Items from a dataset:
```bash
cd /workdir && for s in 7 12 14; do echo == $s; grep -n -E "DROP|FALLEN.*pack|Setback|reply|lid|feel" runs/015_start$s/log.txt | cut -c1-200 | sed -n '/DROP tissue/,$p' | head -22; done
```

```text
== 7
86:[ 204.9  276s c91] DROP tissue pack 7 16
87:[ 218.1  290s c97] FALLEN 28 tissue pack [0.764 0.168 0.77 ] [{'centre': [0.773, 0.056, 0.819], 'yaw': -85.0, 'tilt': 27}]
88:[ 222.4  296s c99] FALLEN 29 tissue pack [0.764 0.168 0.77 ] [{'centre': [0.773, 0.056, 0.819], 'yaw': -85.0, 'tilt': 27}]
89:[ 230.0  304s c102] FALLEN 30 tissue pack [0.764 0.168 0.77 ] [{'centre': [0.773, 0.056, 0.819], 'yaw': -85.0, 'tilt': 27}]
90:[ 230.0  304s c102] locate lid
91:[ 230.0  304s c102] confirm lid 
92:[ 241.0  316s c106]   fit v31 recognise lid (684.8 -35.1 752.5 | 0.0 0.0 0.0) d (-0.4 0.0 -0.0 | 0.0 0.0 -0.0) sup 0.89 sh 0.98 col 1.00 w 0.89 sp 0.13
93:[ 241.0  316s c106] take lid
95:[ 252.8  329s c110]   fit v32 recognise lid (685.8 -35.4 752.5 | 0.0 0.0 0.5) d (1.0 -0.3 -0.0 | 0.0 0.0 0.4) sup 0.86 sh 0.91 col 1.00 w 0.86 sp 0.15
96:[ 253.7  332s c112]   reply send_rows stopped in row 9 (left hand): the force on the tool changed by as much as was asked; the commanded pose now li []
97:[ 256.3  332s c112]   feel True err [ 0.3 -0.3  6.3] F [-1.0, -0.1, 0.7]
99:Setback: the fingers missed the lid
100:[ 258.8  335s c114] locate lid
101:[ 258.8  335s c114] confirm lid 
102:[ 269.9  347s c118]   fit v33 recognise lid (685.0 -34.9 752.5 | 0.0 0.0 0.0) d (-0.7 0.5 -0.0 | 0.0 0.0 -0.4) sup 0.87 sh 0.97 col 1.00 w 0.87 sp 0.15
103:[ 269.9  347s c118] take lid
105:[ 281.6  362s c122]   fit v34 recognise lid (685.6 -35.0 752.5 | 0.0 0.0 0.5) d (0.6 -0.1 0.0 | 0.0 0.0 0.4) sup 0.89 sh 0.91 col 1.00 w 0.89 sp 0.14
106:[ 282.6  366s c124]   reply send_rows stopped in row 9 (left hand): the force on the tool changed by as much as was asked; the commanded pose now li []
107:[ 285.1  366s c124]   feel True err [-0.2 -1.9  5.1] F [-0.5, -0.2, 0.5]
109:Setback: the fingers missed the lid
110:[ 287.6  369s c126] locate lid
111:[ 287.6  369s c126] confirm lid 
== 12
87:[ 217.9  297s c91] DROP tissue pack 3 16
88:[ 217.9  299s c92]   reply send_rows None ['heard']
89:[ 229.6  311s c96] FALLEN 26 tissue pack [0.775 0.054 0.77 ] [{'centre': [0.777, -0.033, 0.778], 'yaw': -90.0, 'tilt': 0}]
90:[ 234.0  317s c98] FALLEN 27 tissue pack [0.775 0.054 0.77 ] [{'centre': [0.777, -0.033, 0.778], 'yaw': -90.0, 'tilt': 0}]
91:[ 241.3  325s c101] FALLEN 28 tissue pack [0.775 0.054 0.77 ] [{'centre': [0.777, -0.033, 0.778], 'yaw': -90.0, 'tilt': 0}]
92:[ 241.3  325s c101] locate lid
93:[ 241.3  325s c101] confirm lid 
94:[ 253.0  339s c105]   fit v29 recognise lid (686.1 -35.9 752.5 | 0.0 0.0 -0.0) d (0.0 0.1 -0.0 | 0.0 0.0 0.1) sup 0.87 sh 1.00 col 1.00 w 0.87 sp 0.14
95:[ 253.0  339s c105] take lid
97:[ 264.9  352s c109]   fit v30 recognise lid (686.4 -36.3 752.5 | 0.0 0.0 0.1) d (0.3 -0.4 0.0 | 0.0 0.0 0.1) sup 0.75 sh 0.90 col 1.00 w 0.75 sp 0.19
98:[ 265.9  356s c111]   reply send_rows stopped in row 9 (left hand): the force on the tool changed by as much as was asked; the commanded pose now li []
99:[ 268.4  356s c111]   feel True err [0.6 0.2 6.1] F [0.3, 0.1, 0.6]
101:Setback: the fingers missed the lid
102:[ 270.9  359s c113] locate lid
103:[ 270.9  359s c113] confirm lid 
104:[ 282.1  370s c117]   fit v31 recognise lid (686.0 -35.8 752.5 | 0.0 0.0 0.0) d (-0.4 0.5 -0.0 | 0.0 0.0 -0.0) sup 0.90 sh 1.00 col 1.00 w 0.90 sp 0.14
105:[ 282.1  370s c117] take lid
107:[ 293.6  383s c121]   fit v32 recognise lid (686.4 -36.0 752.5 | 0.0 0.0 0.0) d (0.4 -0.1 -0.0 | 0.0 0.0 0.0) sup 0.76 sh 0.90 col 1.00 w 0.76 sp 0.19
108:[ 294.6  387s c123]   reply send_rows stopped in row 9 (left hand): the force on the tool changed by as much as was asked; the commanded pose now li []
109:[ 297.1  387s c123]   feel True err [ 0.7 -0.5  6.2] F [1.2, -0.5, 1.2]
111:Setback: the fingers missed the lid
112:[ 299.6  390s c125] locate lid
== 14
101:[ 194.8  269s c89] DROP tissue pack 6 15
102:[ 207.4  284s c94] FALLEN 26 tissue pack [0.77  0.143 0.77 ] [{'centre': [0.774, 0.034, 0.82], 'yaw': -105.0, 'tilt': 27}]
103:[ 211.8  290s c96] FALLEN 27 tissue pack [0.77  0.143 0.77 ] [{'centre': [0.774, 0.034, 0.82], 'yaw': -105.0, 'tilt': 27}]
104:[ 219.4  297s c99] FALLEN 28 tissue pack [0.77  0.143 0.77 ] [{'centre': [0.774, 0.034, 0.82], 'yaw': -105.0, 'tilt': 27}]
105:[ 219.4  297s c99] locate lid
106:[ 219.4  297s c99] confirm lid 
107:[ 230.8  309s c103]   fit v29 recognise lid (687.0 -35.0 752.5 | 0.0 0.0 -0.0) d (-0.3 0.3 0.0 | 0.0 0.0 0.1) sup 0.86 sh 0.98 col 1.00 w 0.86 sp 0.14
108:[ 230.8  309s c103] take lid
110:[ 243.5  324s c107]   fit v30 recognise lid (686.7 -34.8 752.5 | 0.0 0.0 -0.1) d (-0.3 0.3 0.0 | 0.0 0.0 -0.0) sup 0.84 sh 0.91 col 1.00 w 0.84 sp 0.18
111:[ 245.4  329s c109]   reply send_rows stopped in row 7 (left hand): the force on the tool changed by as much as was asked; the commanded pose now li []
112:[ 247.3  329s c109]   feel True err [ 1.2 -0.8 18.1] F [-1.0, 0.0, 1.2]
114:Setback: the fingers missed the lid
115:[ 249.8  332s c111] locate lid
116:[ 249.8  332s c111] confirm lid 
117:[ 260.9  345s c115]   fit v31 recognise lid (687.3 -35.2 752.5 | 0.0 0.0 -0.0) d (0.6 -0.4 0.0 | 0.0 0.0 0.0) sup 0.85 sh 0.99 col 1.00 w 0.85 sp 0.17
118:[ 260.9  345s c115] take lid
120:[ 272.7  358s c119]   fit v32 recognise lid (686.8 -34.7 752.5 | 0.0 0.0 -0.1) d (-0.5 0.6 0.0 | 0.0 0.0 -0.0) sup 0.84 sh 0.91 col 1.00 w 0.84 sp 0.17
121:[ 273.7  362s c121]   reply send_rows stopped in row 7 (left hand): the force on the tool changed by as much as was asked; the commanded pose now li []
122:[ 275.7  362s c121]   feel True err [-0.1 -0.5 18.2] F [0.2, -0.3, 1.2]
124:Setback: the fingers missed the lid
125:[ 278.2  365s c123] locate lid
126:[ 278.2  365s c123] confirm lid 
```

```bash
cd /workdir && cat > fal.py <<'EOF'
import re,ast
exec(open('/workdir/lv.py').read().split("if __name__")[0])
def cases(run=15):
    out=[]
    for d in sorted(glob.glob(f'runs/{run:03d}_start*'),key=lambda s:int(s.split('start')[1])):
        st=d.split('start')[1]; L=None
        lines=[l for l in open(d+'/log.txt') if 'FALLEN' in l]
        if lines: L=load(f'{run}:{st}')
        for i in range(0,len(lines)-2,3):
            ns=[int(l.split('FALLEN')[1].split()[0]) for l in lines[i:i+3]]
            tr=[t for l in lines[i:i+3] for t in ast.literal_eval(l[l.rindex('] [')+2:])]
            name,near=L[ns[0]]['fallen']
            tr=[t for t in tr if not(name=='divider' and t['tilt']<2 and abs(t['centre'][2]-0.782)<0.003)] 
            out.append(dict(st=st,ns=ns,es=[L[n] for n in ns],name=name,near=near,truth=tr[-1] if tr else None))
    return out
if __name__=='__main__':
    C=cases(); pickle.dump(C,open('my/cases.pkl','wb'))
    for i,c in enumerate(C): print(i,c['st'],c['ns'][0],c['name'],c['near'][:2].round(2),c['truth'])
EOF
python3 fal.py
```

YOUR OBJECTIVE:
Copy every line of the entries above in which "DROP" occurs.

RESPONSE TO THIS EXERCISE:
cd /workdir && for s in 7 12 14; do echo == $s; grep -n -E "DROP|FALLEN.*pack|Setback|reply|lid|feel" runs/015_start$s/log.txt | cut -c1-200 | sed -n '/DROP tissue/,$p' | head -22; done
86:[ 204.9  276s c91] DROP tissue pack 7 16
87:[ 217.9  297s c91] DROP tissue pack 3 16
101:[ 194.8  269s c89] DROP tissue pack 6 15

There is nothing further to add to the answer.